Thursday, December 8, 2022, 2–4pm

Room S-118

 

Committee: 

Beatriz Colomina (Princeton University, adviser)

Jean-Louis Cohen (New York University) 

Michael D. Gordin (Princeton University)

Georg Vrachliotis (TU Delft)

Mark Wigley (Columbia University)

 

Abstract:

Komp’iuter Architecture(s) composes an architectural history of Soviet computerization during the Cold War.

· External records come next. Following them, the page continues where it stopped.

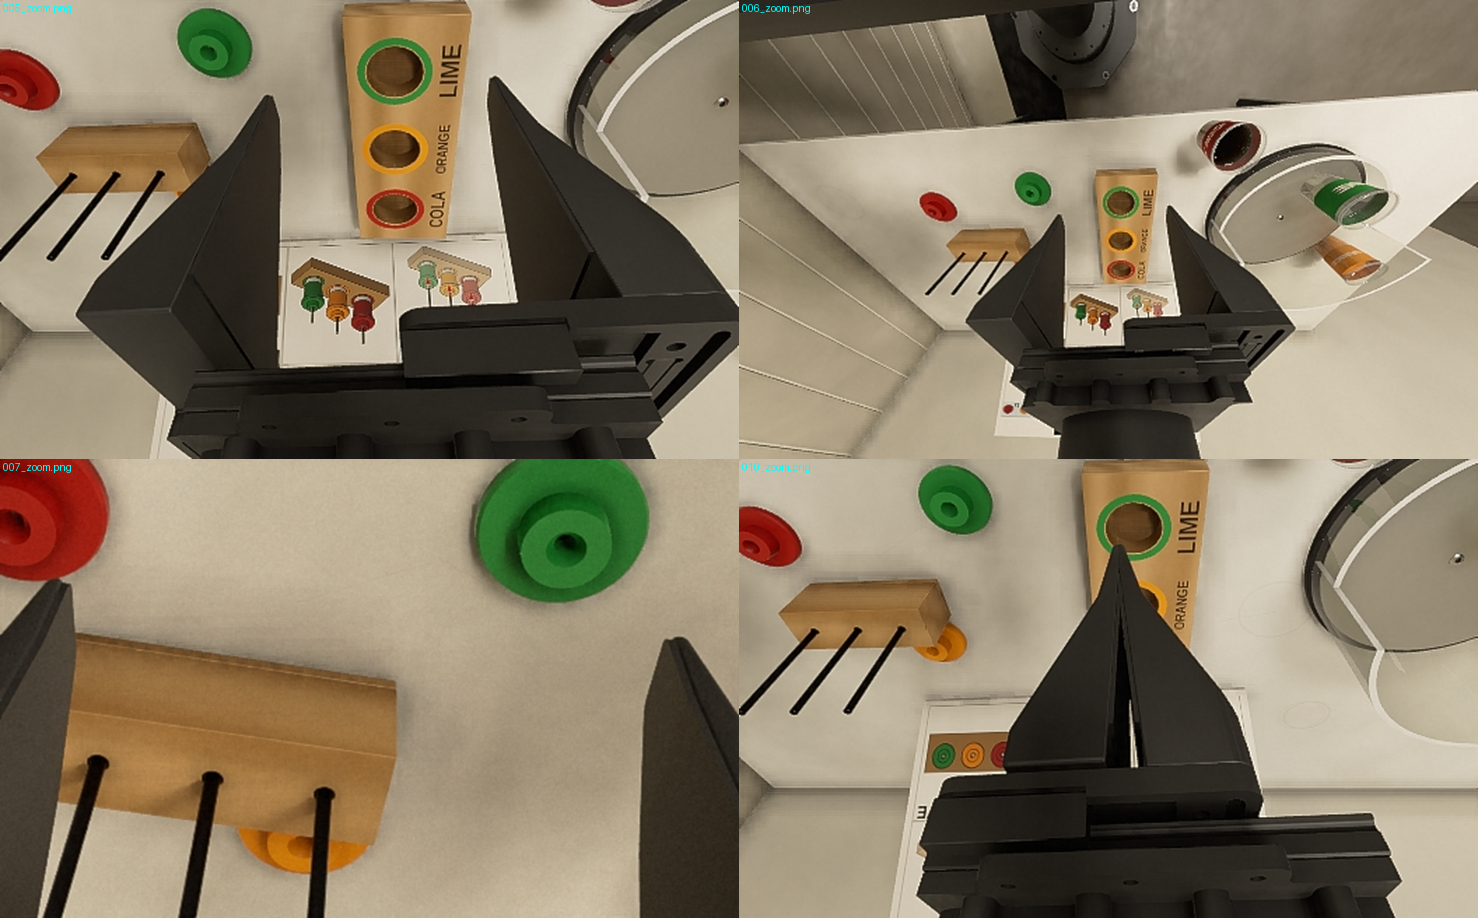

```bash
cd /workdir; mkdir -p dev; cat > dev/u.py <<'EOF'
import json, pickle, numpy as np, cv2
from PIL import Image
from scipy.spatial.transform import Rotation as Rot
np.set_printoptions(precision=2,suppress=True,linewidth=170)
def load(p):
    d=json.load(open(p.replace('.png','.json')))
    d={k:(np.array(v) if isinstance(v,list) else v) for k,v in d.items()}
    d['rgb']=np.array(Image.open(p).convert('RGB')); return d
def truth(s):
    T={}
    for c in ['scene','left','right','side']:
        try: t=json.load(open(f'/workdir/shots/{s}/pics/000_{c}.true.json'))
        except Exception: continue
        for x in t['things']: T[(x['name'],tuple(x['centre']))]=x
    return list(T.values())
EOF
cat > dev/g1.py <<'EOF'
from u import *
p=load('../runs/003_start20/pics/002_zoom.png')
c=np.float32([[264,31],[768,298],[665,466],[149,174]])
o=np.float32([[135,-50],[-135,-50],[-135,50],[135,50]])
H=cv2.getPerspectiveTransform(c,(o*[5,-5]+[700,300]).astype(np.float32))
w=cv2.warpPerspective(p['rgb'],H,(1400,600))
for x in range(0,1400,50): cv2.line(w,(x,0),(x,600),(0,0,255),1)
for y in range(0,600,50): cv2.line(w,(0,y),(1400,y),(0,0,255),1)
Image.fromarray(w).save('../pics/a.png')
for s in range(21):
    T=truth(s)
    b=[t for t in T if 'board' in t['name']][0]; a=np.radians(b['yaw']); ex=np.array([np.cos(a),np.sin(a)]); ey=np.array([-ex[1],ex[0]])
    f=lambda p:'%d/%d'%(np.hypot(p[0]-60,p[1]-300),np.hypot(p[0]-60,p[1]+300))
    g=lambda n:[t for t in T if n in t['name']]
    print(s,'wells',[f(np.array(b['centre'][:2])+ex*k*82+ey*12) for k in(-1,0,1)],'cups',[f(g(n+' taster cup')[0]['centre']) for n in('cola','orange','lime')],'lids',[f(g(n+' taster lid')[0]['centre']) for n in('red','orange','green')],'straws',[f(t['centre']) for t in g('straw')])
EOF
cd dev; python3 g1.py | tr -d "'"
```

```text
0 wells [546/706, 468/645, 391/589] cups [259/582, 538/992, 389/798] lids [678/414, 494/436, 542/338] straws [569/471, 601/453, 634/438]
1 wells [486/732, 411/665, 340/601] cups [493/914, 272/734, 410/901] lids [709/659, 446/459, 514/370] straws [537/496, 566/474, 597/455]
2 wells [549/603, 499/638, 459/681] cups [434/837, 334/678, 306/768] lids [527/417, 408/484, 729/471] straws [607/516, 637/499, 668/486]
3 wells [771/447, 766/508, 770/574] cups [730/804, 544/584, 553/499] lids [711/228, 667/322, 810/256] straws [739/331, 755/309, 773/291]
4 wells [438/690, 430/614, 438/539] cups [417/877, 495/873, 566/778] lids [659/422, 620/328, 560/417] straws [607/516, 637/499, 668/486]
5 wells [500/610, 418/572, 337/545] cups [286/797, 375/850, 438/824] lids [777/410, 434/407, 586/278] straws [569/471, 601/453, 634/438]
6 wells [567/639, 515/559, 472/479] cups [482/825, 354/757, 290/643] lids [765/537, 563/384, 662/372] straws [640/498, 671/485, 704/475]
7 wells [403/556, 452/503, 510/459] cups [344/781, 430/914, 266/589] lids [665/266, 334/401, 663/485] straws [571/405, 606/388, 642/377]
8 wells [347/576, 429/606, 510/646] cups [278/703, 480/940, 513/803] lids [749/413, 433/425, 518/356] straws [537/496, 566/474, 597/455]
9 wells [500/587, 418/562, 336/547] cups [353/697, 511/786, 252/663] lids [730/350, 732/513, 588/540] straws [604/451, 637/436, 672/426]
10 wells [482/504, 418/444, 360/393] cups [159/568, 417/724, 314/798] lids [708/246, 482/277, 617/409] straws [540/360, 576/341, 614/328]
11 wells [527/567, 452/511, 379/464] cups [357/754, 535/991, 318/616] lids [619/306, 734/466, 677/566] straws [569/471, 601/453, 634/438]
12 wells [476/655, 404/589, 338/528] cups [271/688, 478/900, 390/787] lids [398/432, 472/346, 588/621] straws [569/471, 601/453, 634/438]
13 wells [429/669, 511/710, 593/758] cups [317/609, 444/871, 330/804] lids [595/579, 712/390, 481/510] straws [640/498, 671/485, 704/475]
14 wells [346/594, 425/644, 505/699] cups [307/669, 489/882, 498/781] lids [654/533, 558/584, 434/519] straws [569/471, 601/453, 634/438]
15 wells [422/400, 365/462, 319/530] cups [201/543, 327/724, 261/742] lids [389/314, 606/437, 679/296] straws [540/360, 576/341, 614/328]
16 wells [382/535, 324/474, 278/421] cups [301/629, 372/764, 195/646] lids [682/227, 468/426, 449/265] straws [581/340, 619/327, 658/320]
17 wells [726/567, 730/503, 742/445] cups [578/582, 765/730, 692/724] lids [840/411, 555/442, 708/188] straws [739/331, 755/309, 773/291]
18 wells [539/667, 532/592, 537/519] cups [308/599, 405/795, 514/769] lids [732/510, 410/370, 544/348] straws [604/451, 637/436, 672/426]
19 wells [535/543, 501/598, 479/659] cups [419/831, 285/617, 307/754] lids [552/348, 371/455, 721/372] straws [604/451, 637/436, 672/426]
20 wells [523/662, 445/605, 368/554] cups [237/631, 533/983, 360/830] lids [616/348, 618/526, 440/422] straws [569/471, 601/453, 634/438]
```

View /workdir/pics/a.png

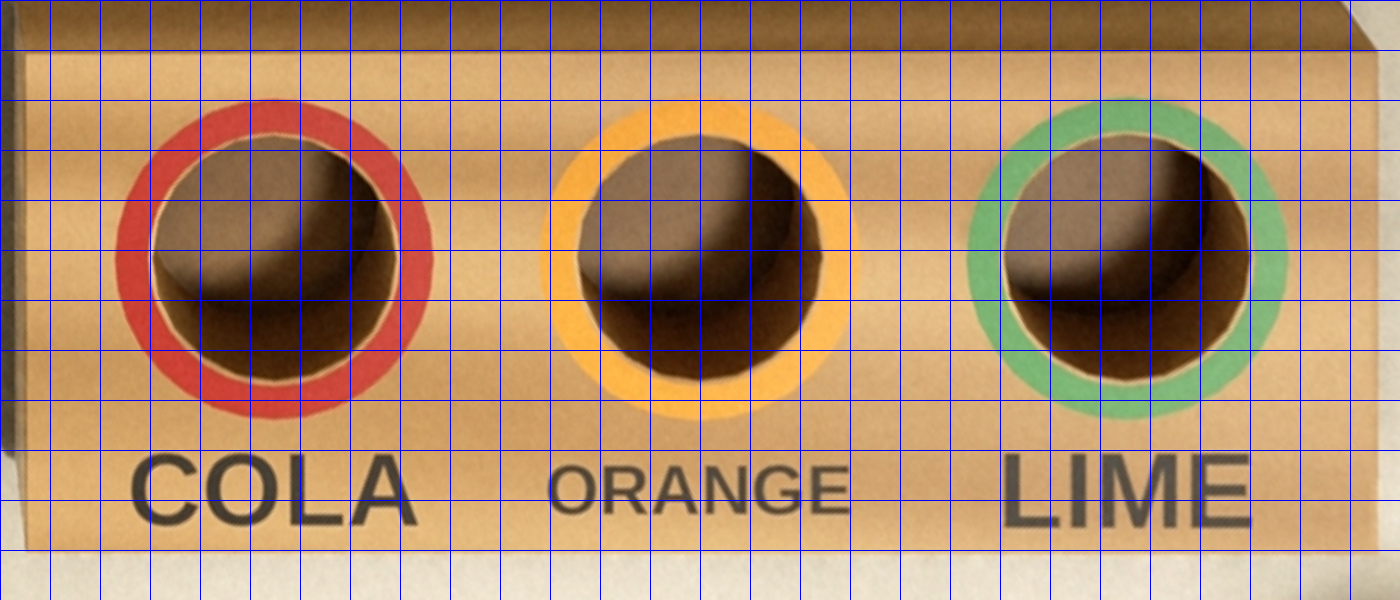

Organized in five roughly chronological chapters, it charts the multiplicity of architectures engendered by the introduction, dissemination, and mediatization of the digital electronic computer in the USSR during the Khrushchev and Brezhnev years (1953–1982): from prototyping laboratories, national exhibition pavilions, secret industrial cities, and educational institutions, to the first computer centers, data networks, architectural algorithms, and computer-aided design institutes. Bringing together archival material from two hitherto separate scholarly domains, originating in both Russia and the United States, this transatlantic account seeks to dismantle prevailing historiographic narratives that have traditionally interpreted computers and their adoption by designers towards creative ends as an exclusively North American or Western European invention.

 

Arguing for the urgency of a global history of architectural computing, the dissertation assembles and analyzes the uncharted contributions of Soviet architects, town planners, and engineers who formed strong coalitions with mathematicians, cyberneticists, and computer scientists to devise the spatial organization and mediatized image of the Soviet Information Age. While historical in nature, this project ultimately seeks to shed light on contemporary debates on the political and social frictions engendered by the deployment of digital technologies. The undertheorized side-effects of this ongoing process are exemplified by such familiar spatial tropes as those of “smart buildings,” “urban intelligence,” “data-driven planning,” the “Internet of Things,” or even the supposedly dematerialized “cloud” — all of them so omnipresent to the point that they have effectively become invisible, let alone challenged.

 

A copy of the dissertation is available, for viewing only, in the main office (Room S-110) and the PhD Room.